Although it is orientated in the opposite direction of the leading strand, Okazaki fragments are essential for the DNA polymerase to be able to synthesise the lagging strand successfully. A kind of DNA polymerase known as DNA polymerase enters the cell and eliminates the RNA primers, allowing DNA to take their place. Once replication has taken place, the Okazaki fragments should be joined together to form a single continuous strand. This is accomplished through the action of the DNA ligase, which binds the sugar-phosphate backbone of the Okazaki fragments together. This allows for the replication of two identical daughter DNA strands that are continuous throughout the process.

When a parent cell divides to produce two daughter cells, it is critical that the DNA of both daughter cells be replicated before cell division can take place. This ensures that both daughter cells receive the same genetic material. Cell division in unicellular entities could be a means of asexual reproduction, whereas cell division in multicellular entities is essential for the repair and expansion of the entity as well as for the generation of cells required for sexual reproduction in multicellular entities.
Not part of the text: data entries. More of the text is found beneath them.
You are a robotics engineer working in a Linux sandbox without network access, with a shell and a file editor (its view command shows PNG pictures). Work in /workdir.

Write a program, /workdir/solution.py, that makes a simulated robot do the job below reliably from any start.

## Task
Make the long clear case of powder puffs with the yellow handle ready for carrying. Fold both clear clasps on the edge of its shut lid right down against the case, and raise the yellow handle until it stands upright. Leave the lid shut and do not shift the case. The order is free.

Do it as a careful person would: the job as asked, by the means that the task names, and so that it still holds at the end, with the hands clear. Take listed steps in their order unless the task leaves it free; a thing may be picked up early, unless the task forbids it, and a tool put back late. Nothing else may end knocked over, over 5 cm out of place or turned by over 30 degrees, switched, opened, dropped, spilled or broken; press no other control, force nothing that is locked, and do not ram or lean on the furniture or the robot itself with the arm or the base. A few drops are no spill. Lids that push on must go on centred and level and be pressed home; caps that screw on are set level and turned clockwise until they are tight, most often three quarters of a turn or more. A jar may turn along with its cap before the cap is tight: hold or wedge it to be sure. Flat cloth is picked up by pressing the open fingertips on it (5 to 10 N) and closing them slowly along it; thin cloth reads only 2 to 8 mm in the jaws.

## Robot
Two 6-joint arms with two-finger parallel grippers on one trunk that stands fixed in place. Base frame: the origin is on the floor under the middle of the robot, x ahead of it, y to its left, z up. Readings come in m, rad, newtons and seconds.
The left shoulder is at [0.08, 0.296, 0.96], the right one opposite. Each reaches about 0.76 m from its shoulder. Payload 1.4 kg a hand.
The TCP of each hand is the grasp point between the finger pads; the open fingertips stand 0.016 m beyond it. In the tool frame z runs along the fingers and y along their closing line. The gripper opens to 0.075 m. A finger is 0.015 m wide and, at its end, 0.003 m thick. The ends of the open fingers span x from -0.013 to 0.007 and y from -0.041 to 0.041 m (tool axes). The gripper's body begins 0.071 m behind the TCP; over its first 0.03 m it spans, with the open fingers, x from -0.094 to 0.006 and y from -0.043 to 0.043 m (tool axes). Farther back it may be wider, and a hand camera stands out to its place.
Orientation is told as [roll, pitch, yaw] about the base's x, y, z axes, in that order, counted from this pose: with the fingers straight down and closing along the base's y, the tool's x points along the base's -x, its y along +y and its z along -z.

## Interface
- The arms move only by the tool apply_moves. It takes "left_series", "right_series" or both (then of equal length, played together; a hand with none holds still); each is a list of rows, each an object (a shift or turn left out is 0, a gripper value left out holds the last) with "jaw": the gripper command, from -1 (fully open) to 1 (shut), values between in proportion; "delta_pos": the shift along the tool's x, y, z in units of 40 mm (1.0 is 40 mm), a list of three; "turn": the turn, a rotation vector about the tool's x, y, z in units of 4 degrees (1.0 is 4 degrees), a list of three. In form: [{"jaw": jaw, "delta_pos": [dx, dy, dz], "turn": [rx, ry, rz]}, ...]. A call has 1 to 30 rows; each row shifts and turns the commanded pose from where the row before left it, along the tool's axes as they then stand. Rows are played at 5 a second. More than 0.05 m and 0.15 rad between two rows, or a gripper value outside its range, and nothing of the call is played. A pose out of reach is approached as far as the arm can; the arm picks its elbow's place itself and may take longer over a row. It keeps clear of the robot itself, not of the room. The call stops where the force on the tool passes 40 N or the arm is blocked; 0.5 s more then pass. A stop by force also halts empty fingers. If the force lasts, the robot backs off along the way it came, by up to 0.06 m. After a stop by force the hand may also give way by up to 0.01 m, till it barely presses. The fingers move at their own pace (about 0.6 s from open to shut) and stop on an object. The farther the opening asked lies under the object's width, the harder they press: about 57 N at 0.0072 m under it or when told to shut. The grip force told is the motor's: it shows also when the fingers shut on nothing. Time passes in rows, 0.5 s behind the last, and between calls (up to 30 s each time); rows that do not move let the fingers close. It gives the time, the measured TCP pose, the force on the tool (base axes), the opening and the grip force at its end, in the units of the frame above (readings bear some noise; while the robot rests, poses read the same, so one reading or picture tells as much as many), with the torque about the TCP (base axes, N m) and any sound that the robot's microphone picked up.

Use of  Okazaki Fragments 

Okazaki fragments are small portions of DNA that are generated during the replication of DNA when the lagging strand undergoes discontinuous synthesis for a short period of time. It is required for cell division because it enables for the synthesis of both daughter strands that are required for cell division.

As the DNA polymerase is not correctly oriented for continuous synthesis, the Okazaki fragments serve to allow the polymerase to synthesise the lagging strands in the segments, which would otherwise be impossible.

Conclusion

When a cell divides, the genetic information contained in the lengthy strands of DNA that make up the cell is replicated by enzymes known as DNA polymerases, which are found in every cell in the body.Okazaki fragments are small segments of DNA that are formed when the lagging strand undergoes discontinuous replication, as in the case of a DNA strand break.It is required for cell division because it enables for the synthesis of both daughter strands that are required for cell division.Okazaki fragments are generated on the lagging strand of the DNA polymerase’s reaction.Although it is orientated in the opposite direction of the leading strand, Okazaki fragments are essential for the DNA polymerase to be able to synthesise the lagging strand successfully.